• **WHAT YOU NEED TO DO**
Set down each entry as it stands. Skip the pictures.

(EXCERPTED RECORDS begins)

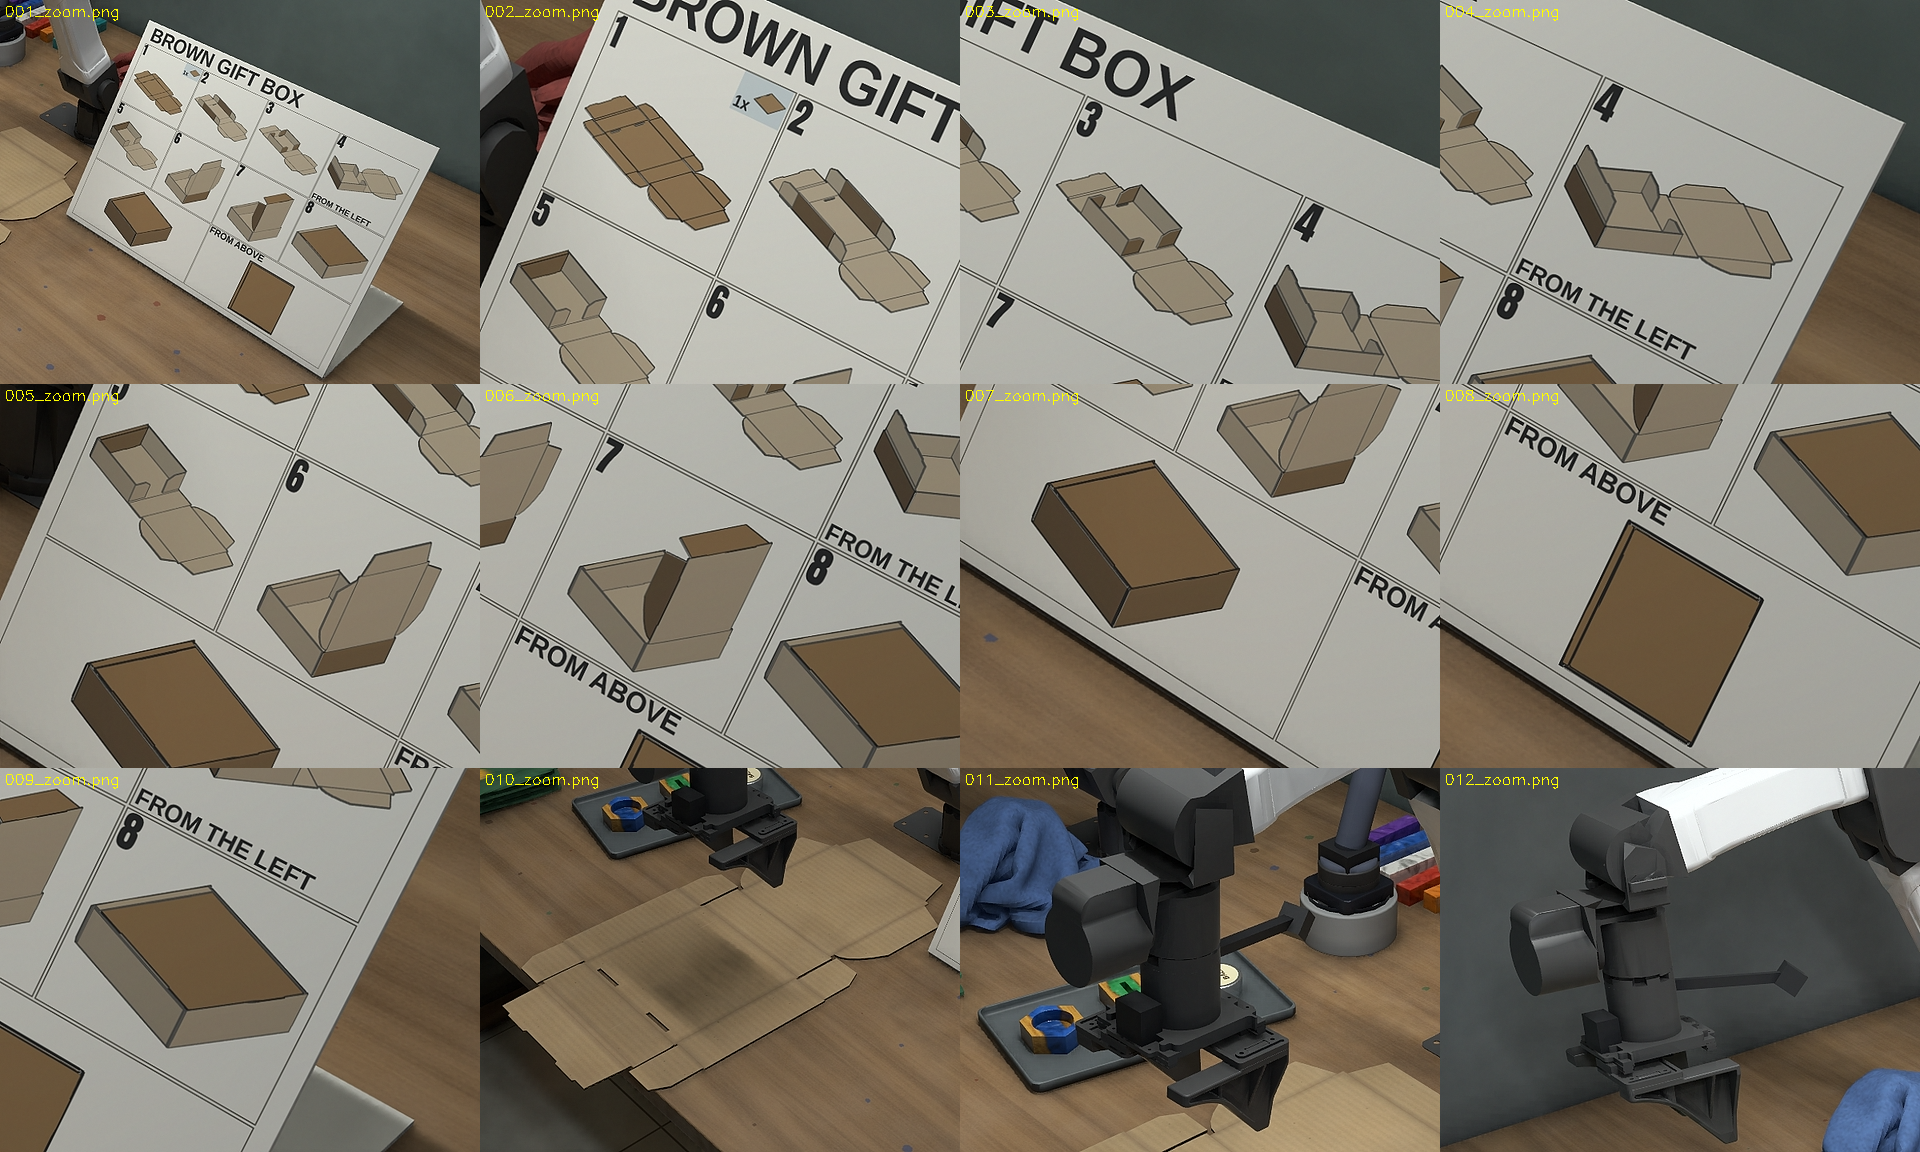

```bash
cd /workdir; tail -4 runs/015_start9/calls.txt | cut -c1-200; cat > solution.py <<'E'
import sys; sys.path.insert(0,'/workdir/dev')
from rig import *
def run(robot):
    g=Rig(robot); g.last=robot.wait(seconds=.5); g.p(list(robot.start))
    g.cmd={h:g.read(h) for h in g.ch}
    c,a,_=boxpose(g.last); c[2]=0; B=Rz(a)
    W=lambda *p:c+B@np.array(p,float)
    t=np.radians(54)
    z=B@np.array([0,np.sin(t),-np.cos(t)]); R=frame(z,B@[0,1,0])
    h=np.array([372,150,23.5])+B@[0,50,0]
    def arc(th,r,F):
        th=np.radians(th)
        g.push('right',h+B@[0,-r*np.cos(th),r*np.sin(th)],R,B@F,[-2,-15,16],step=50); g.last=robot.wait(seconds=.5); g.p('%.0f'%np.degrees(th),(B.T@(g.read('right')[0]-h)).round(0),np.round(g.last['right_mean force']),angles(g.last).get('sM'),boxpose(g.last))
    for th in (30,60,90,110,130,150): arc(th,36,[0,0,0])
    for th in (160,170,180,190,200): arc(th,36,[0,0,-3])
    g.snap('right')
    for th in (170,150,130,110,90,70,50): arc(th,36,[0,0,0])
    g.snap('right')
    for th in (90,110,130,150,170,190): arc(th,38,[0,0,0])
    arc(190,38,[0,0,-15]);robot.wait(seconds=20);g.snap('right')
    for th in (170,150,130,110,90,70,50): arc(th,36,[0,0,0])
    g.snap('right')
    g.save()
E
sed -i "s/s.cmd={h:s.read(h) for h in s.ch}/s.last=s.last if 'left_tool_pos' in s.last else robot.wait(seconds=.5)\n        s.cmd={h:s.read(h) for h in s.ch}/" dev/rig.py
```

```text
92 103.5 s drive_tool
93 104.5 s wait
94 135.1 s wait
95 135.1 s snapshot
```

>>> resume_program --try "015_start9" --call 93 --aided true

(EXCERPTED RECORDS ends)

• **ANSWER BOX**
```bash
cd /workdir; tail -4 runs/015_start9/calls.txt | cut -c1-200; cat > solution.py <<'E'
import sys; sys.path.insert(0,'/workdir/dev')
from rig import *
def run(robot):
    g=Rig(robot); g.last=robot.wait(seconds=.5); g.p(list(robot.start))
    g.cmd={h:g.read(h) for h in g.ch}
    c,a,_=boxpose(g.last); c[2]=0; B=Rz(a)
    W=lambda *p:c+B@np.array(p,float)
    t=np.radians(54)
    z=B@np.array([0,np.sin(t),-np.cos(t)]); R=frame(z,B@[0,1,0])
    h=np.array([372,150,23.5])+B@[0,50,0]
    def arc(th,r,F):
        th=np.radians(th)
        g.push('right',h+B@[0,-r*np.cos(th),r*np.sin(th)],R,B@F,[-2,-15,16],step=50); g.last=robot.wait(seconds=.5); g.p('%.0f'%np.degrees(th),(B.T@(g.read('right')[0]-h)).round(0),np.round(g.last['right_mean force']),angles(g.last).get('sM'),boxpose(g.last))
    for th in (30,60,90,110,130,150): arc(th,36,[0,0,0])
    for th in (160,170,180,190,200): arc(th,36,[0,0,-3])
    g.snap('right')
    for th in (170,150,130,110,90,70,50): arc(th,36,[0,0,0])
    g.snap('right')
    for th in (90,110,130,150,170,190): arc(th,38,[0,0,0])
    arc(190,38,[0,0,-15]);robot.wait(seconds=20);g.snap('right')
    for th in (170,150,130,110,90,70,50): arc(th,36,[0,0,0])
    g.snap('right')
    g.save()
E
sed -i "s/s.cmd={h:s.read(h) for h in s.ch}/s.last=s.last if 'left_tool_pos' in s.last else robot.wait(seconds=.5)\n        s.cmd={h:s.read(h) for h in s.ch}/" dev/rig.py
```

```text
92 103.5 s drive_tool
93 104.5 s wait
94 135.1 s wait
95 135.1 s snapshot
```

>>> resume_program --try "015_start9" --call 93 --aided true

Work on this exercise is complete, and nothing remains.